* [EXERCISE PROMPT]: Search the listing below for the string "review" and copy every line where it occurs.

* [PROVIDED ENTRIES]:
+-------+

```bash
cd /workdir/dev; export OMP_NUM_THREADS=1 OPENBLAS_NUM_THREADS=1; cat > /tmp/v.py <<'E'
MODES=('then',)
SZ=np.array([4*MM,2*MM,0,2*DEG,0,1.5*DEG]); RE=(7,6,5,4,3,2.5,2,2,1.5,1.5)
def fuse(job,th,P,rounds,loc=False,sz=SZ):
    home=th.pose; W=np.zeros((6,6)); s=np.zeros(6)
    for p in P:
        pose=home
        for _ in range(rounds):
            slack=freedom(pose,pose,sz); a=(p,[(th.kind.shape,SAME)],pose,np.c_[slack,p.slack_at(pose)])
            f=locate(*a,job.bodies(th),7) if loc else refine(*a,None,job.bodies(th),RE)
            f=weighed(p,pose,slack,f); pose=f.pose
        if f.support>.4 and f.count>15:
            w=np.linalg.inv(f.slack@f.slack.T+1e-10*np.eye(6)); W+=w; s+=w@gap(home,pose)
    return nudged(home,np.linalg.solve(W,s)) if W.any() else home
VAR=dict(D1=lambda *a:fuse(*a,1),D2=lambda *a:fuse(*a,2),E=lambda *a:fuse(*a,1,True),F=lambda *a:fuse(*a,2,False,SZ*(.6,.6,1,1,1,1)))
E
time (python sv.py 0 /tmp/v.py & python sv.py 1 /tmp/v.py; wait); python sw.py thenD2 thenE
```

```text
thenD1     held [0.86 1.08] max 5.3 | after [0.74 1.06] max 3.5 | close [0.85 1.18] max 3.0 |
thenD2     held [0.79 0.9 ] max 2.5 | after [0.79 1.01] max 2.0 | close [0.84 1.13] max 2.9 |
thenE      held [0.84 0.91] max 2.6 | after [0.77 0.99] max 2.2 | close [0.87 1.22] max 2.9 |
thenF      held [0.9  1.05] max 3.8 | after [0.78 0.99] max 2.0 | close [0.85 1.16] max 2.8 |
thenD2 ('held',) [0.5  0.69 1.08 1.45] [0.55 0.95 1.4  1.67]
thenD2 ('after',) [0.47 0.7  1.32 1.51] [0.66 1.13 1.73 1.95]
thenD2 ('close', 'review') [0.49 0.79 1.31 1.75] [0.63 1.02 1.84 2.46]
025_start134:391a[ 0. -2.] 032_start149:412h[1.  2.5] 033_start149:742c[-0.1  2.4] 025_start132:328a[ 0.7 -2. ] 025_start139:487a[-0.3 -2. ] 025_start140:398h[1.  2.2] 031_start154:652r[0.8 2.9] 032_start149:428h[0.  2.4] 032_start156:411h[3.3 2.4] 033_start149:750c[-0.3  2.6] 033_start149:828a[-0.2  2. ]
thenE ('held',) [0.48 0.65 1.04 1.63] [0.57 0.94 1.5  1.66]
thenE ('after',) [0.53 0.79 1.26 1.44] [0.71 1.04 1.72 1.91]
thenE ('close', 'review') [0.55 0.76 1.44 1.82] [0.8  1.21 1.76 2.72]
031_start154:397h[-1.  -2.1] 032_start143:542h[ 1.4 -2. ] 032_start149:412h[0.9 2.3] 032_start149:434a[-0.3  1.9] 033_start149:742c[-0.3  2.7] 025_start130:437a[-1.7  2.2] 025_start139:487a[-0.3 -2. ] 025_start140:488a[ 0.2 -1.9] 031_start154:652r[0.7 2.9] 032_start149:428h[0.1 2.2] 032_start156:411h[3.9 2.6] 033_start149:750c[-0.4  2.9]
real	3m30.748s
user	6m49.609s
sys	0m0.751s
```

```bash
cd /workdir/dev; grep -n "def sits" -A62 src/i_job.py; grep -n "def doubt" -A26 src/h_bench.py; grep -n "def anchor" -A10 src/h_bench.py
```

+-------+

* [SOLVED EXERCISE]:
thenD2 ('close', 'review') [0.49 0.79 1.31 1.75] [0.63 1.02 1.84 2.46]
thenE ('close', 'review') [0.55 0.76 1.44 1.82] [0.8  1.21 1.76 2.72]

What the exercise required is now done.